As New Jersey ponders following on the heels of local legislators in San Francisco in seeking to ban all flavoring in the production of e-liquid, detractors warn that as many as 300 vape shops across the state could be forced out of business. In industry surveys of individuals who've successfully used vaping to quit smoking, more than 70 percent of adults have indicated that the availability of a variety of flavors was either helpful or critical in their quit effort.

 

Speaking of that San Fransisco ban, here's more on the issue from the *Sacramento Bee*. This is promising – in the UK, localities are undertaking educational campaigns aimed not at drawing parallels between smoking and vaping, but educating the public about how much better a choice vaping is.

 

More good news (from our perspective) – global losses to tobacco companies as a result of consumers switching to vaping is expected to hit $7.7 billion by 2021. These projections are among other concerns leading investment advisors to cast sour looks at Big Tobacco stalwarts like Altria (Philip Morris).

 

A study claiming vaping is just as dangerous as smoking has been making the rounds in recent weeks – we've touched on it, but urged caution before putting too much faith into a single finding that goes against most rigorous, ethical research to date.
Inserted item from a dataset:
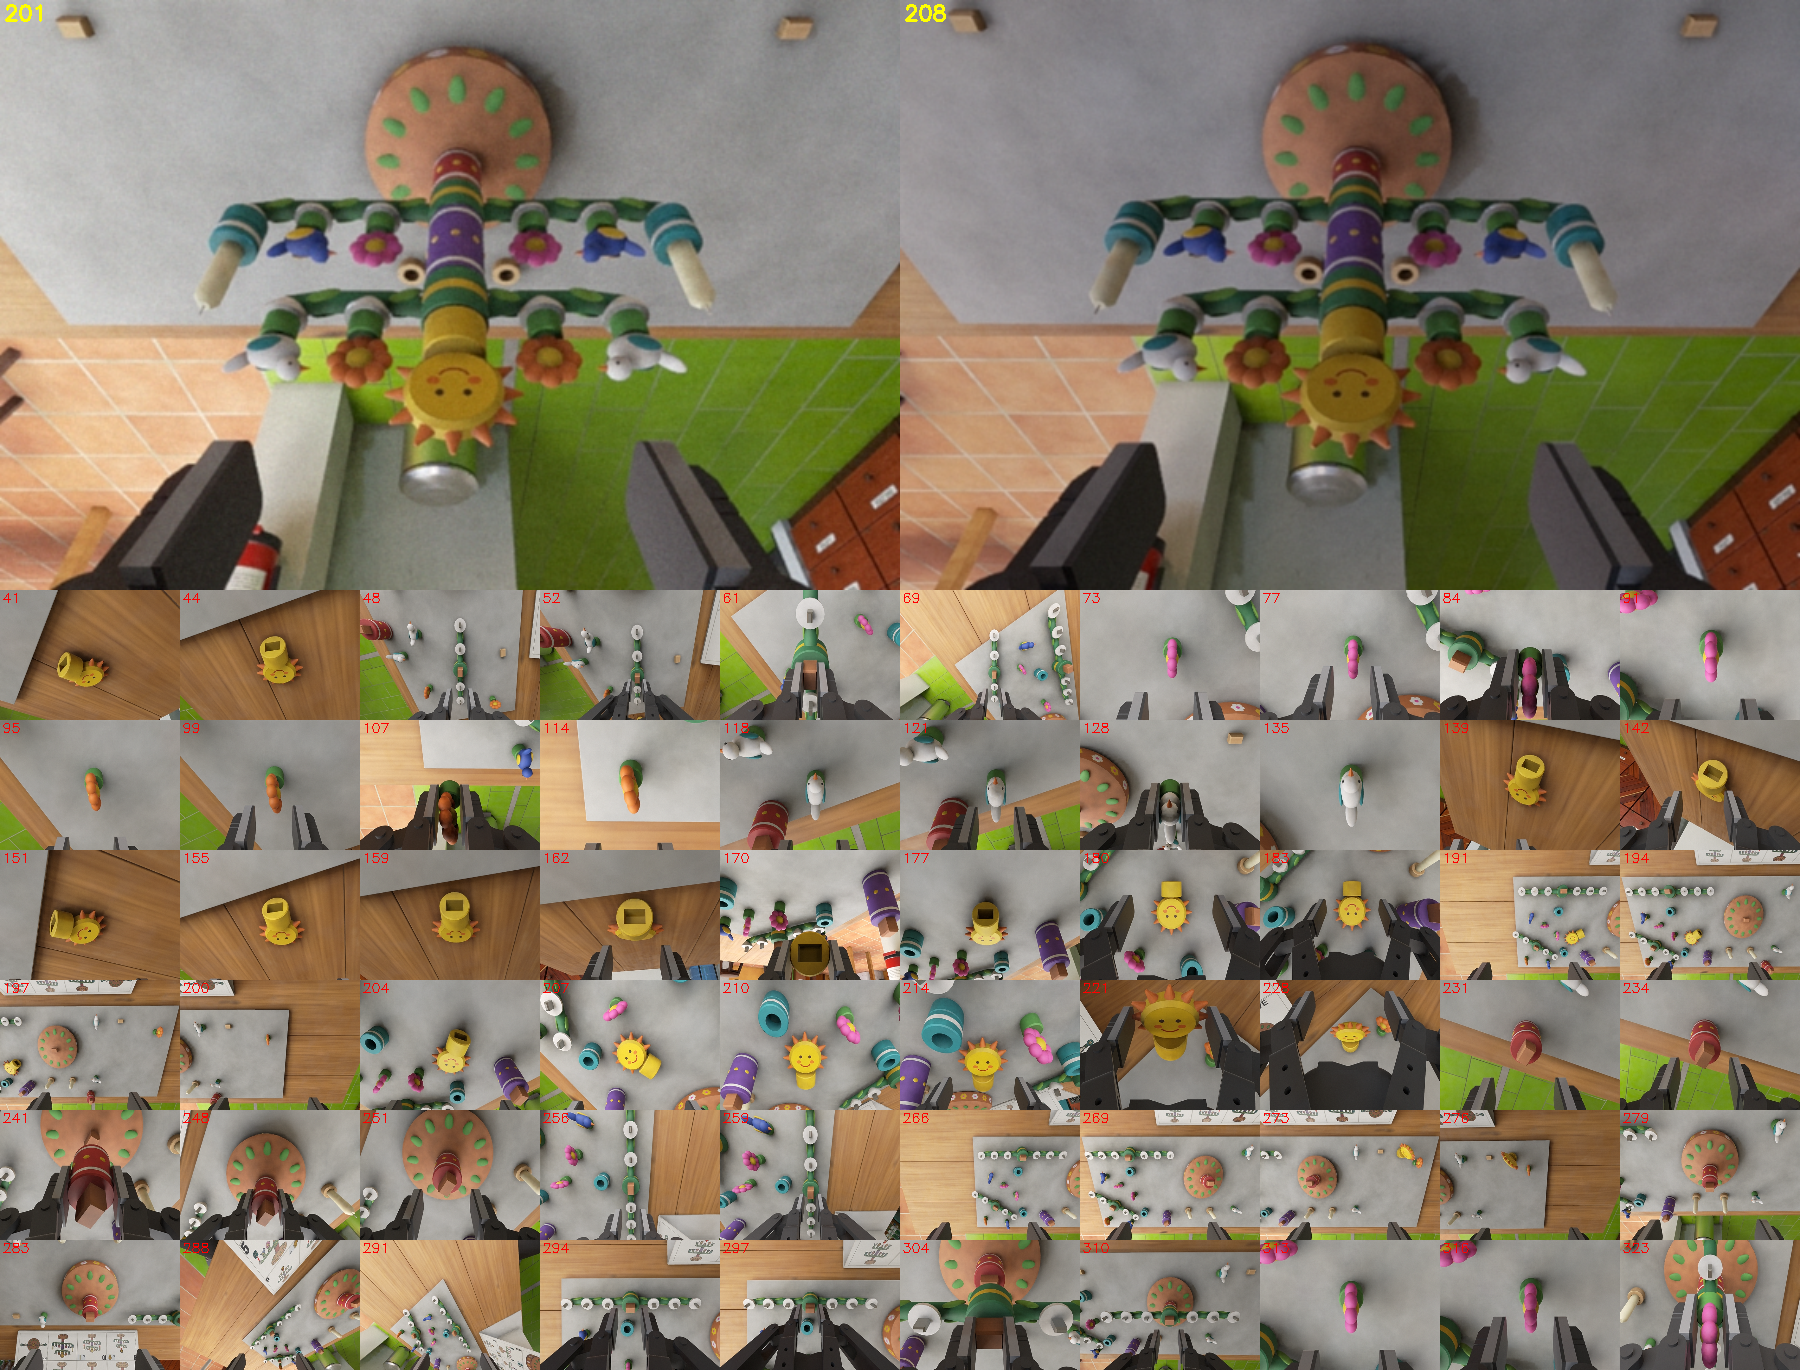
Now, it seems there may be big holes in the findings. The worst is one of the longest-standing examples of intentionally flawed "research," first pioneered by UC San Francisco's Stanton Glantz. The linked article suggests that, like Glantz, researchers either intentionally or unwittingly heated a coil faster than the wicking material could absorb liquid, causing "dry hits." Any human user would immediately recognize a dry hit, as it doesn't contain vapor at all but instead burnt wicking material that's been converted into smoke. Logic follows that inhaling burning cotton can't be any better than inhaling burning tobacco, but when one refers to burning cotton smoke as "vapor," all integrity is out the window. We're open to genuine research about the potential harms of vaping, as we're well aware that some exist – but if these allegations are true, any further research from the University of Connecticut must be considered highly suspect.